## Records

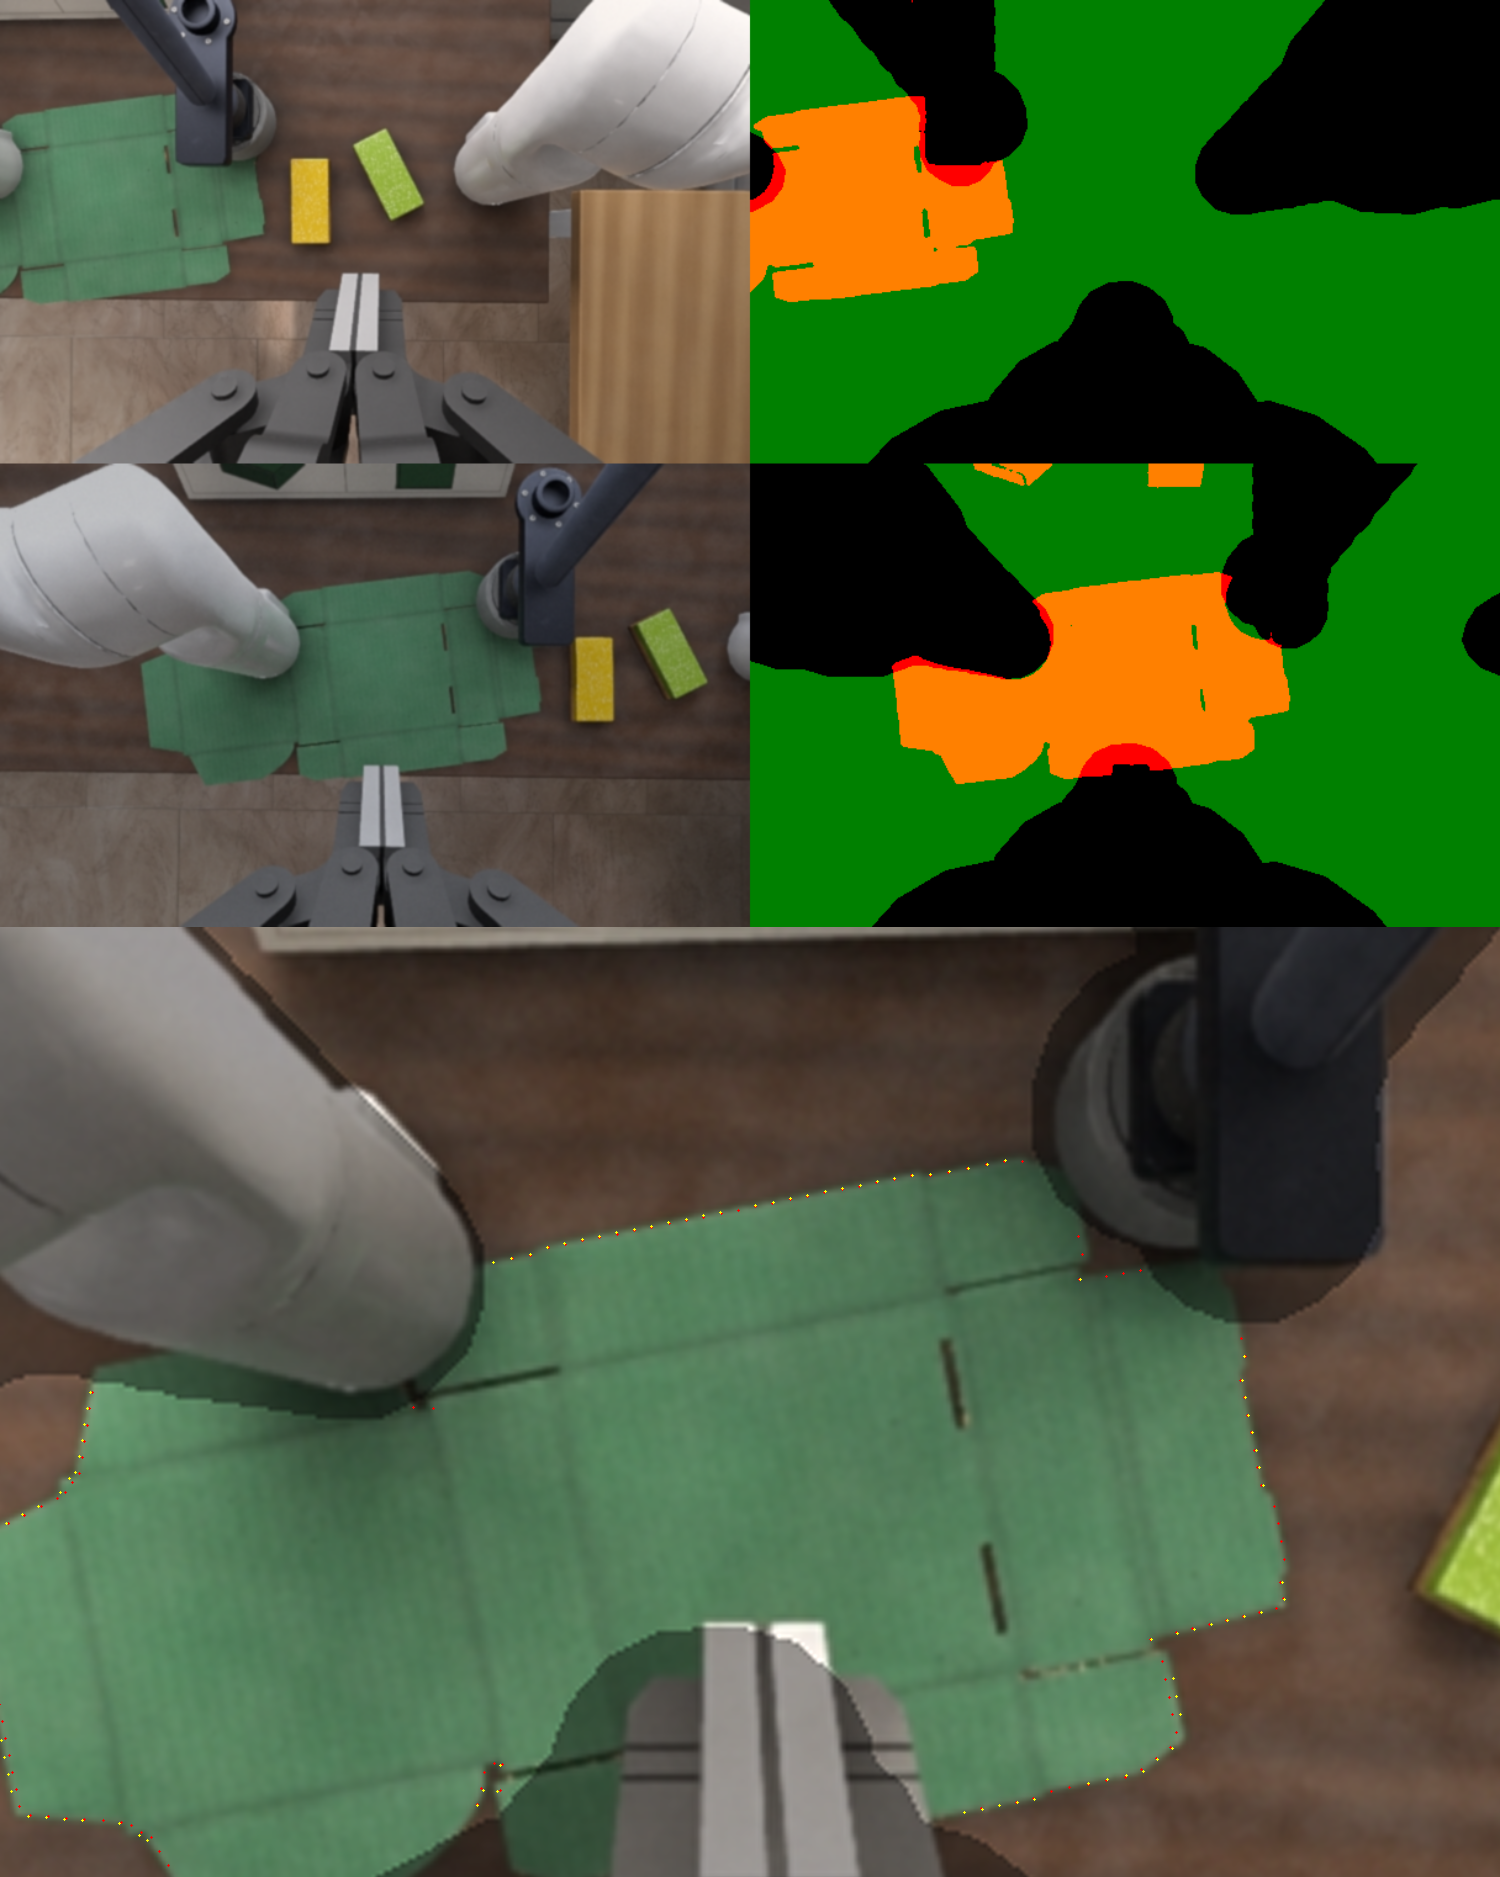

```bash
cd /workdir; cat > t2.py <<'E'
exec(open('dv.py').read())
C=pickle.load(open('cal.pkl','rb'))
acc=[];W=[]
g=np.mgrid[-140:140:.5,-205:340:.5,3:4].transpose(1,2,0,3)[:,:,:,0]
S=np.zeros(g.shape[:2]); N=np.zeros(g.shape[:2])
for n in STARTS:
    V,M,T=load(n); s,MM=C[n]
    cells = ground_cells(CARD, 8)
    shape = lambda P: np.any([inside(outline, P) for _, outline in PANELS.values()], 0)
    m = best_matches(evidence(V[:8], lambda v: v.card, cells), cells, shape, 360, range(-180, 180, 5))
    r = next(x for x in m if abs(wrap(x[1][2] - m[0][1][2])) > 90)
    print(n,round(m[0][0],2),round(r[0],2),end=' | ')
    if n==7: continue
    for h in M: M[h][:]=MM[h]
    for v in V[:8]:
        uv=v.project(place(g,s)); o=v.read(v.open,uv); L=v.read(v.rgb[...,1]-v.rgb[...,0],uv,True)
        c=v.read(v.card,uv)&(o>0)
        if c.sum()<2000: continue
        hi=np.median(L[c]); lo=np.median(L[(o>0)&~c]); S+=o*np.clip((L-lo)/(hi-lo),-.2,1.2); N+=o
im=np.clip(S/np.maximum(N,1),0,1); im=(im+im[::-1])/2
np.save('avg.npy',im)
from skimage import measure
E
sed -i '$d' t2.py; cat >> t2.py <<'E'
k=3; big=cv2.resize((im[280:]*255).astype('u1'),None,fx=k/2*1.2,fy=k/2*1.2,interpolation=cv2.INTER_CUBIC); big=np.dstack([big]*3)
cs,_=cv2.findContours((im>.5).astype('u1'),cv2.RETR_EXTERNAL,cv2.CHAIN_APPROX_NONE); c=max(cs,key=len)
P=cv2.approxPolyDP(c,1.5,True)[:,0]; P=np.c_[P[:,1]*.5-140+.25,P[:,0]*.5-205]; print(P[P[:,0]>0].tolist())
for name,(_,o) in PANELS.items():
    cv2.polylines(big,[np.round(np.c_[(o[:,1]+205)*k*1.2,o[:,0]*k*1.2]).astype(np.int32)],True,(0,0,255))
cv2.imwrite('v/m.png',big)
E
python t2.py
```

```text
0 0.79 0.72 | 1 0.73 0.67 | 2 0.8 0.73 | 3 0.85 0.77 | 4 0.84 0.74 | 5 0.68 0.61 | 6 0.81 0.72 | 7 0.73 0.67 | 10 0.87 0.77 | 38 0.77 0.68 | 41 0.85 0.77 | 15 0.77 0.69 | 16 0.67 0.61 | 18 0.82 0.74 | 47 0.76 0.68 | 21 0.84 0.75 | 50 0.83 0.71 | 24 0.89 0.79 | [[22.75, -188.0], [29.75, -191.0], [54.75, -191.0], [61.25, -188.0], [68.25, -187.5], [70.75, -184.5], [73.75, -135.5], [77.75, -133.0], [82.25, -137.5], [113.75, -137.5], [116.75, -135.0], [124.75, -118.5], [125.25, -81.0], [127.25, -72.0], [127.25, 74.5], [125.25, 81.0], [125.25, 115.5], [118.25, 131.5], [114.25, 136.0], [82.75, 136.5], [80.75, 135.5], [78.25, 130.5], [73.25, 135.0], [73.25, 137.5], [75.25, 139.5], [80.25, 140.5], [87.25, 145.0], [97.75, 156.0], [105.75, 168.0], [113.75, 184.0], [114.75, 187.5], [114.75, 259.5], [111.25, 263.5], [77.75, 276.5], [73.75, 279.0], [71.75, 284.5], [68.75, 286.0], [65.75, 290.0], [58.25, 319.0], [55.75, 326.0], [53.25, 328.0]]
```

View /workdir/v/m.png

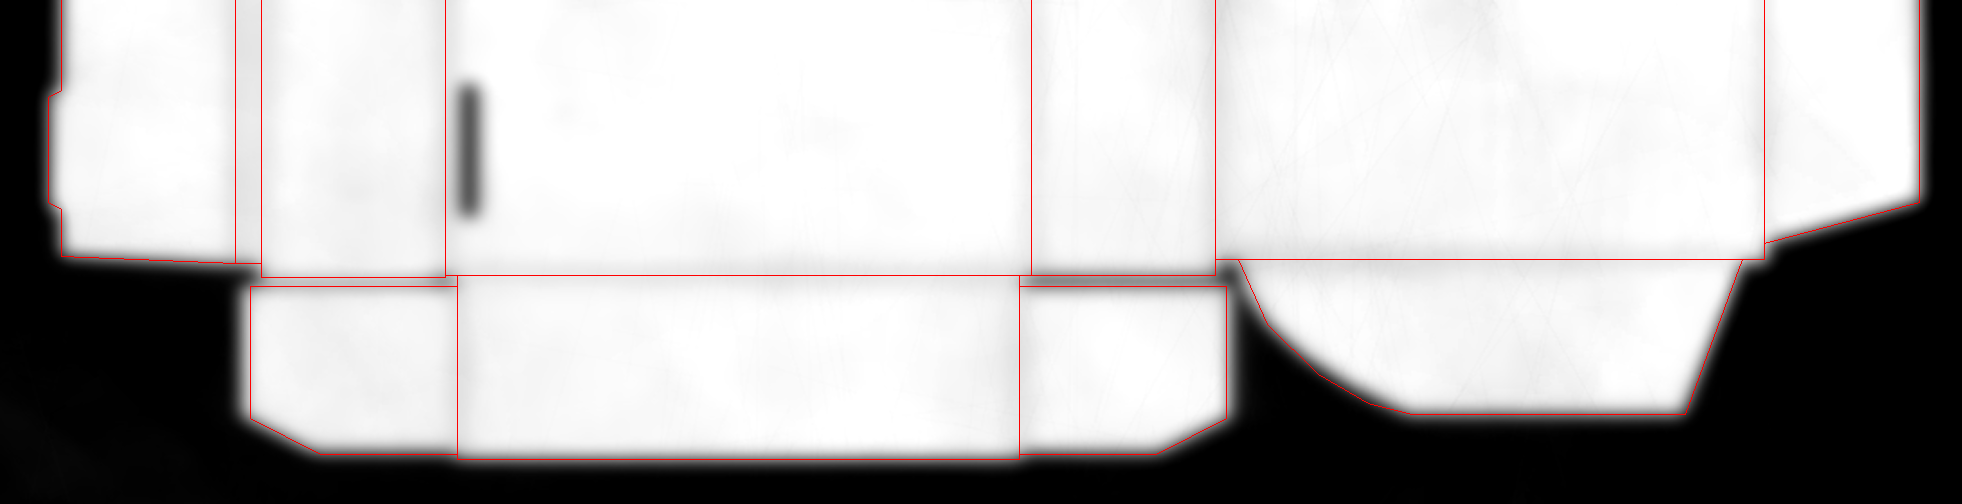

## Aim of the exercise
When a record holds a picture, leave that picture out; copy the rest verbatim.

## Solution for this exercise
```bash
cd /workdir; cat > t2.py <<'E'
exec(open('dv.py').read())
C=pickle.load(open('cal.pkl','rb'))
acc=[];W=[]
g=np.mgrid[-140:140:.5,-205:340:.5,3:4].transpose(1,2,0,3)[:,:,:,0]
S=np.zeros(g.shape[:2]); N=np.zeros(g.shape[:2])
for n in STARTS:
    V,M,T=load(n); s,MM=C[n]
    cells = ground_cells(CARD, 8)
    shape = lambda P: np.any([inside(outline, P) for _, outline in PANELS.values()], 0)
    m = best_matches(evidence(V[:8], lambda v: v.card, cells), cells, shape, 360, range(-180, 180, 5))
    r = next(x for x in m if abs(wrap(x[1][2] - m[0][1][2])) > 90)
    print(n,round(m[0][0],2),round(r[0],2),end=' | ')
    if n==7: continue
    for h in M: M[h][:]=MM[h]
    for v in V[:8]:
        uv=v.project(place(g,s)); o=v.read(v.open,uv); L=v.read(v.rgb[...,1]-v.rgb[...,0],uv,True)
        c=v.read(v.card,uv)&(o>0)
        if c.sum()<2000: continue
        hi=np.median(L[c]); lo=np.median(L[(o>0)&~c]); S+=o*np.clip((L-lo)/(hi-lo),-.2,1.2); N+=o
im=np.clip(S/np.maximum(N,1),0,1); im=(im+im[::-1])/2
np.save('avg.npy',im)
from skimage import measure
E
sed -i '$d' t2.py; cat >> t2.py <<'E'
k=3; big=cv2.resize((im[280:]*255).astype('u1'),None,fx=k/2*1.2,fy=k/2*1.2,interpolation=cv2.INTER_CUBIC); big=np.dstack([big]*3)
cs,_=cv2.findContours((im>.5).astype('u1'),cv2.RETR_EXTERNAL,cv2.CHAIN_APPROX_NONE); c=max(cs,key=len)
P=cv2.approxPolyDP(c,1.5,True)[:,0]; P=np.c_[P[:,1]*.5-140+.25,P[:,0]*.5-205]; print(P[P[:,0]>0].tolist())
for name,(_,o) in PANELS.items():
    cv2.polylines(big,[np.round(np.c_[(o[:,1]+205)*k*1.2,o[:,0]*k*1.2]).astype(np.int32)],True,(0,0,255))
cv2.imwrite('v/m.png',big)
E
python t2.py
```

```text
0 0.79 0.72 | 1 0.73 0.67 | 2 0.8 0.73 | 3 0.85 0.77 | 4 0.84 0.74 | 5 0.68 0.61 | 6 0.81 0.72 | 7 0.73 0.67 | 10 0.87 0.77 | 38 0.77 0.68 | 41 0.85 0.77 | 15 0.77 0.69 | 16 0.67 0.61 | 18 0.82 0.74 | 47 0.76 0.68 | 21 0.84 0.75 | 50 0.83 0.71 | 24 0.89 0.79 | [[22.75, -188.0], [29.75, -191.0], [54.75, -191.0], [61.25, -188.0], [68.25, -187.5], [70.75, -184.5], [73.75, -135.5], [77.75, -133.0], [82.25, -137.5], [113.75, -137.5], [116.75, -135.0], [124.75, -118.5], [125.25, -81.0], [127.25, -72.0], [127.25, 74.5], [125.25, 81.0], [125.25, 115.5], [118.25, 131.5], [114.25, 136.0], [82.75, 136.5], [80.75, 135.5], [78.25, 130.5], [73.25, 135.0], [73.25, 137.5], [75.25, 139.5], [80.25, 140.5], [87.25, 145.0], [97.75, 156.0], [105.75, 168.0], [113.75, 184.0], [114.75, 187.5], [114.75, 259.5], [111.25, 263.5], [77.75, 276.5], [73.75, 279.0], [71.75, 284.5], [68.75, 286.0], [65.75, 290.0], [58.25, 319.0], [55.75, 326.0], [53.25, 328.0]]
```

View /workdir/v/m.png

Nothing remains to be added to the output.